The Dillons/Kwik shop is a new prototype for small comunities. After all, until there are people to shop there what they are doing is great.
As the community grows, The store will expand to meet the Community needs.
The Kwik Shop has been rebuilt. It is basically the only place in Greensburg where you can spend any money. The junction of Main St. and US 54 for years had a stop light. The light was destroyed by the storm and now it has been converted to a 4-way stop. The east-west stop signs (54 hwy) are illuminated at night by portable lighting (gasoline powered generators) because it is so dark there. If it wasn’t for the Kwik Shop being lit up like an outhouse in the fog, you would never know you were in town. When I was there in mid November, they were still stringing up electrical wires, as some of the new houses that had been built or moved in had no power to them. It was their goal to have all occupied housing powered by Thanksgiving. I don’t know why they are not installing underground utilities.
Brown: Where is the Kwik Shop from say the Main Street/Highway 54 intersection?
Is it bigger than ordinary Kwik Shops? Does it have tables for coffee drinkers and fast food consumption? Does it sell some regular groceries that you would find in a Dillon’s store?
It has been proposed to build an overpass to carry Highway 54 traffic OVER Greensburg seems ludicrous to me and I suspect to many Greensburg citizens. I could see routing it a few blocks north or south but truckers bring business to a town. And some businesses are or were along the old route of Highway 54.
Highway 54 does carry medium traffic but not near as much as say West Street and Central in Wichita.
Kwik Shop is 1 block E of Main St on US 54. It is a large store for that size of town, but not any larger than you would find in Wichita. It has some grocery items, including fresh meat, but I don’t remember seeing any tables for customers.
They are considering running US 54 next to the co-op elevator, just a few blocks north of where it is now. My cousins son, who is a senior at GHS, and also works at the elevator, has attended the meeting of the KDOT proposal and has pointed out to the KDOT engineers things they have not considered, such as congestion near the elevator at harvest time, and how this congestion could be dangerous near a major highway. They hadn’t considered this as being a problem, but acknowledged that it could be.
This goes to show what happens when you let college boys with their fancy educations decide how things are done with little input from the locals. The “greening” that you hear so much about is running many people away because of the cost. My relatives in the area say they believe the town will never be what it was. Ever. This is too bad, as I have been to this town often during my life and almost consider it a second hometown.

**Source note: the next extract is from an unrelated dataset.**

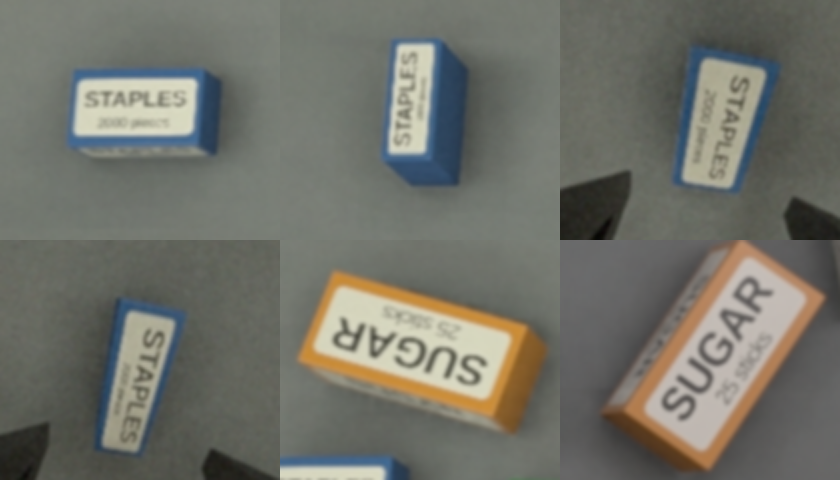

Make that 1 block west on main st. Sorry.
Make that 1 block west of main st. Sorry.
Will the new town have the internet? Cell service?
And running water, electic power, natural gas and cable TV by now? Serious question … I don’t know the status of these services.
I have an Alltel cell phone and had maximum signal strength at all points in town.
I doubt if many will read this thread since it is now quite aways down. But I did ask someone in the know about the Kwik Shop in Greensburg, a subsidiary of Dillons/Kroger. (Note: This is not Quik Trip, a different company.)
Apparently Kwik Shop is open and doing business in Greensburg as a blogger mentioned above, at a location about a block west of Main Street on Highway 54.
Apparently Kwik Shop is planning to expand that location to a larger configuration to be kind of cross between a convenience store and grocery store. At this point, Dillons does not plan to rebuild their former grocery store because they would in effect be competing against themselves.
So I say congratulations Dillons/Kwik Shop for providing the basic source for gasoline, groceries and supplies in Greensburg.